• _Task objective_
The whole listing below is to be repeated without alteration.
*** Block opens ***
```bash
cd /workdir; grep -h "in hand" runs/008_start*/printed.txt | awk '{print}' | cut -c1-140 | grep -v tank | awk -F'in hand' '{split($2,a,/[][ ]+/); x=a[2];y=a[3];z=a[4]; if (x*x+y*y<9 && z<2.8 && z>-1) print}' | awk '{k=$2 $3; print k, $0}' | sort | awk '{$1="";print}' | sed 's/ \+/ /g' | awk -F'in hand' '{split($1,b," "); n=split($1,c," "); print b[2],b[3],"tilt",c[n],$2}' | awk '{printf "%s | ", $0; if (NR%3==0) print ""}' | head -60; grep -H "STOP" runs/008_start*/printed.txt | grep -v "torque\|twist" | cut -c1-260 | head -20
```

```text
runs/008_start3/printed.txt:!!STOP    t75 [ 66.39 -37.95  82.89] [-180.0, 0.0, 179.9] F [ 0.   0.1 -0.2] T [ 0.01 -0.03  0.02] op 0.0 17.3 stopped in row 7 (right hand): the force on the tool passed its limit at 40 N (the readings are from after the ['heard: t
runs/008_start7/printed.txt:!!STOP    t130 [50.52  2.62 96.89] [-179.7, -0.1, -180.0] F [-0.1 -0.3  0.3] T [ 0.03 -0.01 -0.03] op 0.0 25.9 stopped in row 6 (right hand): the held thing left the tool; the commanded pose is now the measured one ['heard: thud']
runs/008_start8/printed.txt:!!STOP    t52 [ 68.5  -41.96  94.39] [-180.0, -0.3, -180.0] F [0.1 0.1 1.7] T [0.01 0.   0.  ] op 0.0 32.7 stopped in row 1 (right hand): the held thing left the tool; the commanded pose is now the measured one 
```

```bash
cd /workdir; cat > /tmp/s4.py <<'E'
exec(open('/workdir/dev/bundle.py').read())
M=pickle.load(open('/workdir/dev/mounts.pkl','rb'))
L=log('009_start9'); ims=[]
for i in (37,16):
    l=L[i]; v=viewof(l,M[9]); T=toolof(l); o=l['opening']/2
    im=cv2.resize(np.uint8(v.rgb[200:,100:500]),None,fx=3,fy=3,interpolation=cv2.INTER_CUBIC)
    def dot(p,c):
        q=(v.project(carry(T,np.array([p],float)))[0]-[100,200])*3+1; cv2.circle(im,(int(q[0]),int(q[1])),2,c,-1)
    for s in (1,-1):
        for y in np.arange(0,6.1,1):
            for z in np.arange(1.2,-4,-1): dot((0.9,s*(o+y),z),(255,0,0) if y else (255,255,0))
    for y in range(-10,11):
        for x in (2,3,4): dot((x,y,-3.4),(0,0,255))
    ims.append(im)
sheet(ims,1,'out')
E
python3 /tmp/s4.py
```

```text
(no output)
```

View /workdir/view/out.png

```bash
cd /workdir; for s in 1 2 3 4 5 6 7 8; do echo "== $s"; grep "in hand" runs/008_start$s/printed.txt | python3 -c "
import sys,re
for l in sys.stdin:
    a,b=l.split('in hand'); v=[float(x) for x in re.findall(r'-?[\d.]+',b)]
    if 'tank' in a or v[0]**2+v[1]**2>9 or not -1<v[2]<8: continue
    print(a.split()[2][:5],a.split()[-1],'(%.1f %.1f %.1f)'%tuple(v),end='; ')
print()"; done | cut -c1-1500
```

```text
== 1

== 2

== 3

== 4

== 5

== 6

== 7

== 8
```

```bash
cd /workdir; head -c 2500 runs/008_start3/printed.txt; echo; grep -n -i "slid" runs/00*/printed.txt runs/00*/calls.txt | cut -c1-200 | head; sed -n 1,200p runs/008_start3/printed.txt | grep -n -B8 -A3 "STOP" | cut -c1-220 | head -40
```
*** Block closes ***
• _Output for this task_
```bash
cd /workdir; grep -h "in hand" runs/008_start*/printed.txt | awk '{print}' | cut -c1-140 | grep -v tank | awk -F'in hand' '{split($2,a,/[][ ]+/); x=a[2];y=a[3];z=a[4]; if (x*x+y*y<9 && z<2.8 && z>-1) print}' | awk '{k=$2 $3; print k, $0}' | sort | awk '{$1="";print}' | sed 's/ \+/ /g' | awk -F'in hand' '{split($1,b," "); n=split($1,c," "); print b[2],b[3],"tilt",c[n],$2}' | awk '{printf "%s | ", $0; if (NR%3==0) print ""}' | head -60; grep -H "STOP" runs/008_start*/printed.txt | grep -v "torque\|twist" | cut -c1-260 | head -20
```

```text
runs/008_start3/printed.txt:!!STOP    t75 [ 66.39 -37.95  82.89] [-180.0, 0.0, 179.9] F [ 0.   0.1 -0.2] T [ 0.01 -0.03  0.02] op 0.0 17.3 stopped in row 7 (right hand): the force on the tool passed its limit at 40 N (the readings are from after the ['heard: t
runs/008_start7/printed.txt:!!STOP    t130 [50.52  2.62 96.89] [-179.7, -0.1, -180.0] F [-0.1 -0.3  0.3] T [ 0.03 -0.01 -0.03] op 0.0 25.9 stopped in row 6 (right hand): the held thing left the tool; the commanded pose is now the measured one ['heard: thud']
runs/008_start8/printed.txt:!!STOP    t52 [ 68.5  -41.96  94.39] [-180.0, -0.3, -180.0] F [0.1 0.1 1.7] T [0.01 0.   0.  ] op 0.0 32.7 stopped in row 1 (right hand): the held thing left the tool; the commanded pose is now the measured one 
```

```bash
cd /workdir; cat > /tmp/s4.py <<'E'
exec(open('/workdir/dev/bundle.py').read())
M=pickle.load(open('/workdir/dev/mounts.pkl','rb'))
L=log('009_start9'); ims=[]
for i in (37,16):
    l=L[i]; v=viewof(l,M[9]); T=toolof(l); o=l['opening']/2
    im=cv2.resize(np.uint8(v.rgb[200:,100:500]),None,fx=3,fy=3,interpolation=cv2.INTER_CUBIC)
    def dot(p,c):
        q=(v.project(carry(T,np.array([p],float)))[0]-[100,200])*3+1; cv2.circle(im,(int(q[0]),int(q[1])),2,c,-1)
    for s in (1,-1):
        for y in np.arange(0,6.1,1):
            for z in np.arange(1.2,-4,-1): dot((0.9,s*(o+y),z),(255,0,0) if y else (255,255,0))
    for y in range(-10,11):
        for x in (2,3,4): dot((x,y,-3.4),(0,0,255))
    ims.append(im)
sheet(ims,1,'out')
E
python3 /tmp/s4.py
```

```text
(no output)
```

View /workdir/view/out.png

```bash
cd /workdir; for s in 1 2 3 4 5 6 7 8; do echo "== $s"; grep "in hand" runs/008_start$s/printed.txt | python3 -c "
import sys,re
for l in sys.stdin:
    a,b=l.split('in hand'); v=[float(x) for x in re.findall(r'-?[\d.]+',b)]
    if 'tank' in a or v[0]**2+v[1]**2>9 or not -1<v[2]<8: continue
    print(a.split()[2][:5],a.split()[-1],'(%.1f %.1f %.1f)'%tuple(v),end='; ')
print()"; done | cut -c1-1500
```

```text
== 1

== 2

== 3

== 4

== 5

== 6

== 7

== 8
```

```bash
cd /workdir; head -c 2500 runs/008_start3/printed.txt; echo; grep -n -i "slid" runs/00*/printed.txt runs/00*/calls.txt | cut -c1-200 | head; sed -n 1,200p runs/008_start3/printed.txt | grep -n -B8 -A3 "STOP" | cut -c1-220 | head -40
```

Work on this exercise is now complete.